I've searched but I haven't found a standard algorithm for this - which is surprising because I would have thought that this is something pretty common in computer vision. (I'm new to it). Have I missed it? Does anyone know what the standard algorithm is for this type of problem?

5 comments

@Reno Fiedler 2018-10-08 02:43:04

how about this approach? Could be extended to any number of unioned shapes

surface = np.zeros([1024,1024])
surface[1:1+10, 1:1+10] += 1
surface[100:100+500, 100:100+100] += 1
unionArea = (surface==2).sum()
print(unionArea)

@Jindil 2018-08-07 15:32:09

For the intersection distance, shouldn't we add a +1 so as to have

intersection_area = (x_right - x_left + 1) * (y_bottom - y_top + 1)   

(same for the AABB)
Like on this pyimage search post

I agree (x_right - x_left) x (y_bottom - y_top) works in mathematics with point coordinates but since we deal with pixels it is I think different.

Consider a 1D example :
- 2 points : x1 = 1 and x2 = 3, the distance is indeed x2-x1 = 2
- 2 pixels of index : i1 = 1 and i2 = 3, the segment from pixel i1 to i2 contains 3 pixels ie l = i2 - i1 + 1

@Martin Thoma 2017-03-18 12:25:35

For axis-aligned bounding boxes it is relatively simple:

def get_iou(bb1, bb2):
    """
    Calculate the Intersection over Union (IoU) of two bounding boxes.

    Parameters
    ----------
    bb1 : dict
        Keys: {'x1', 'x2', 'y1', 'y2'}
        The (x1, y1) position is at the top left corner,
        the (x2, y2) position is at the bottom right corner
    bb2 : dict
        Keys: {'x1', 'x2', 'y1', 'y2'}
        The (x, y) position is at the top left corner,
        the (x2, y2) position is at the bottom right corner

    Returns
    -------
    float
        in [0, 1]
    """
    assert bb1['x1'] < bb1['x2']
    assert bb1['y1'] < bb1['y2']
    assert bb2['x1'] < bb2['x2']
    assert bb2['y1'] < bb2['y2']

    # determine the coordinates of the intersection rectangle
    x_left = max(bb1['x1'], bb2['x1'])
    y_top = max(bb1['y1'], bb2['y1'])
    x_right = min(bb1['x2'], bb2['x2'])
    y_bottom = min(bb1['y2'], bb2['y2'])

    if x_right < x_left or y_bottom < y_top:
        return 0.0

    # The intersection of two axis-aligned bounding boxes is always an
    # axis-aligned bounding box
    intersection_area = (x_right - x_left) * (y_bottom - y_top)

    # compute the area of both AABBs
    bb1_area = (bb1['x2'] - bb1['x1']) * (bb1['y2'] - bb1['y1'])
    bb2_area = (bb2['x2'] - bb2['x1']) * (bb2['y2'] - bb2['y1'])

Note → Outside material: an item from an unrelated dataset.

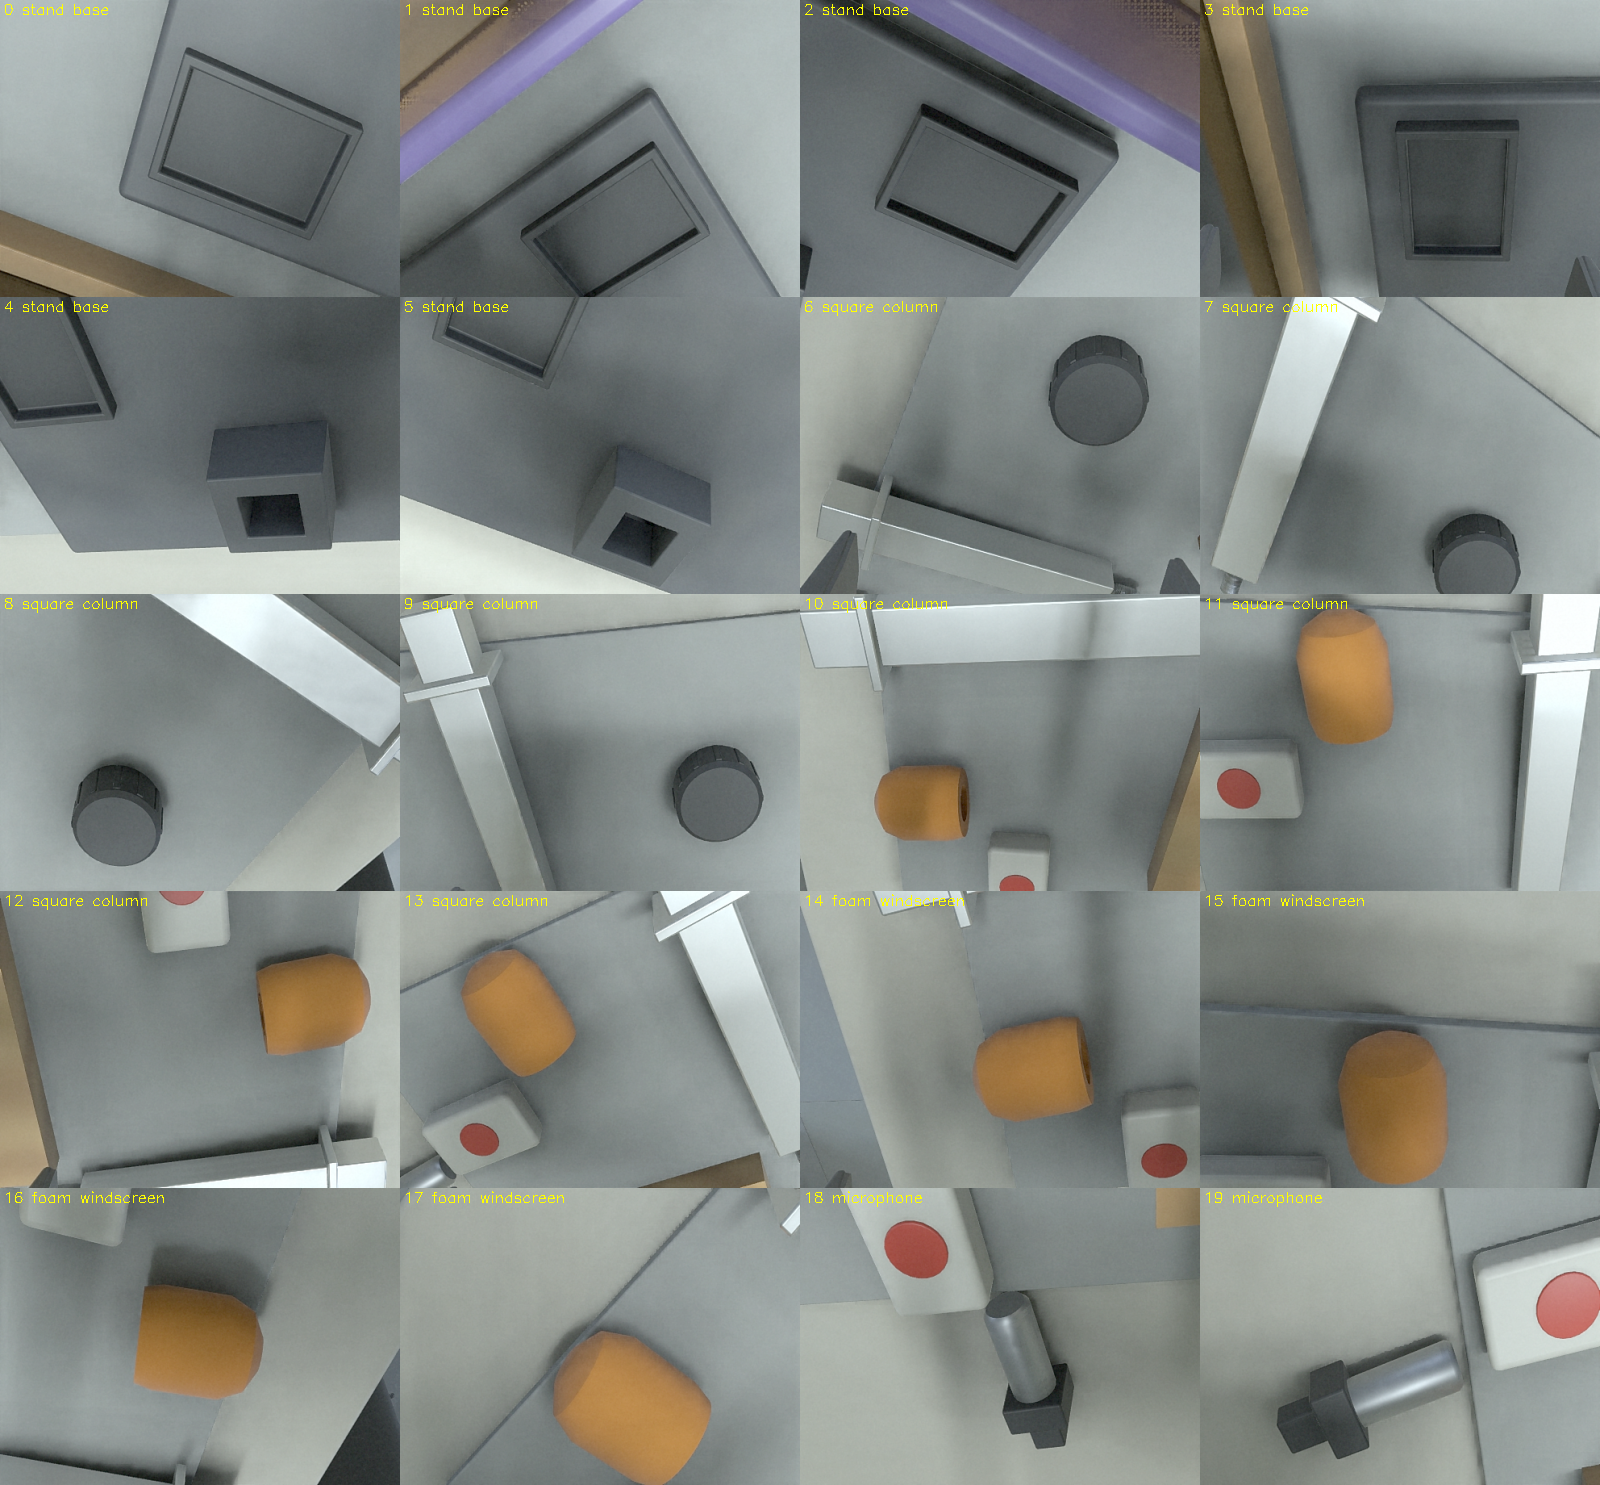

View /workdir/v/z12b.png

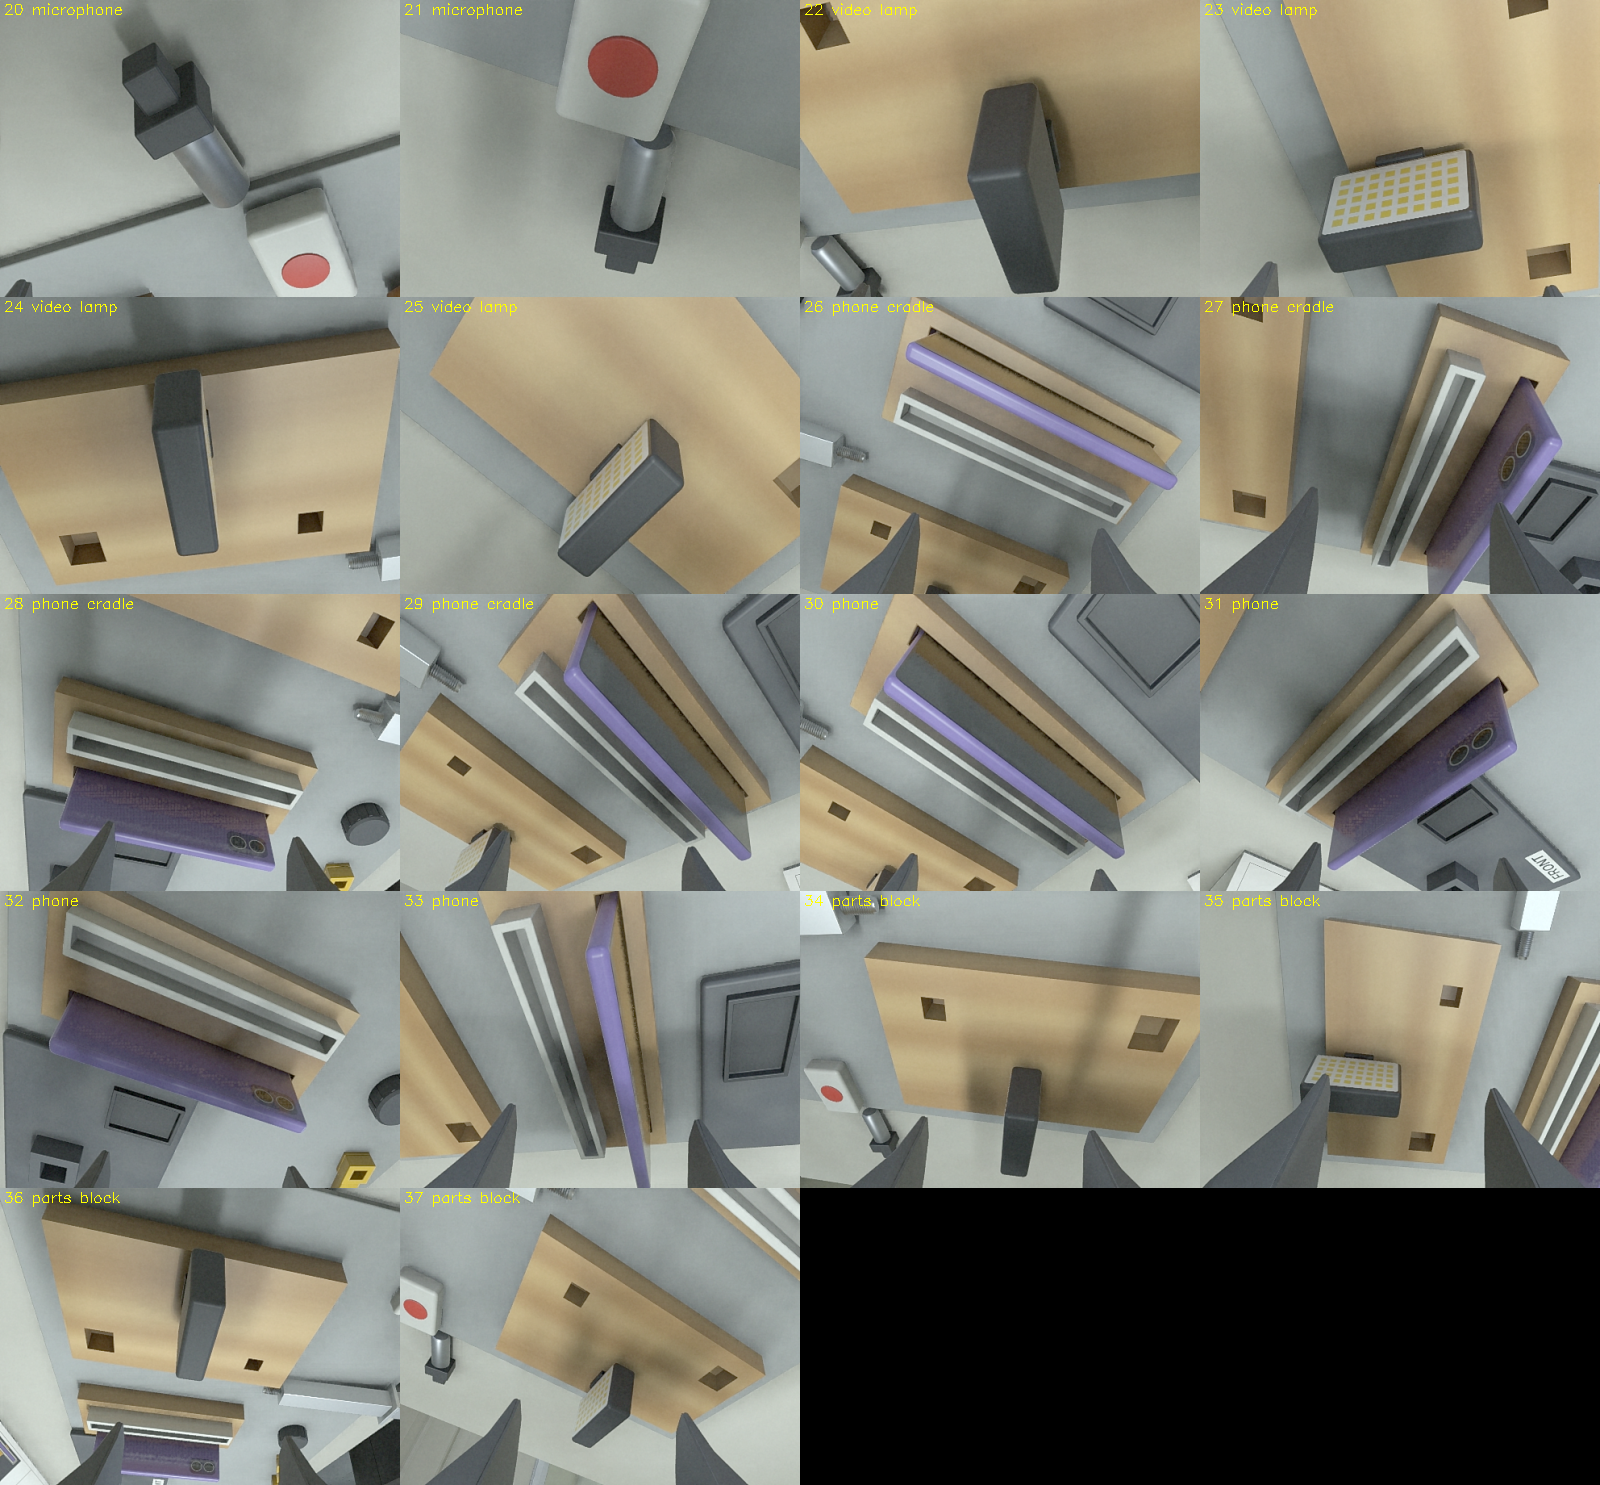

    # compute the intersection over union by taking the intersection
    # area and dividing it by the sum of prediction + ground-truth
    # areas - the interesection area
    iou = intersection_area / float(bb1_area + bb2_area - intersection_area)
    assert iou >= 0.0
    assert iou <= 1.0
    return iou

Explanation

enter image description here enter image description here

Images are from this answer

@James Meakin 2018-03-14 09:56:47

There is a bug in this code - y_top = max(bb1['y1'], bb2['y1']) should use min. Similarily y_bottom should use max.

@Cris Luengo 2018-06-26 15:17:09

@JamesMeakin: The code is correct. y=0 is at the top, and increases downwards.

@markroxor 2018-10-01 11:23:06

What if the bounding box is not a rectangle?

@Martin Thoma 2018-10-01 12:00:36

Then copy-paste will not work. I only had axis aligned bounding boxes so far in detection. For semantic segmentation there are arbitrary complex shapes. But the concept is the same.

@Chaine 2018-10-02 09:03:38

@MartinThoma what is the format for bb1 and bb2?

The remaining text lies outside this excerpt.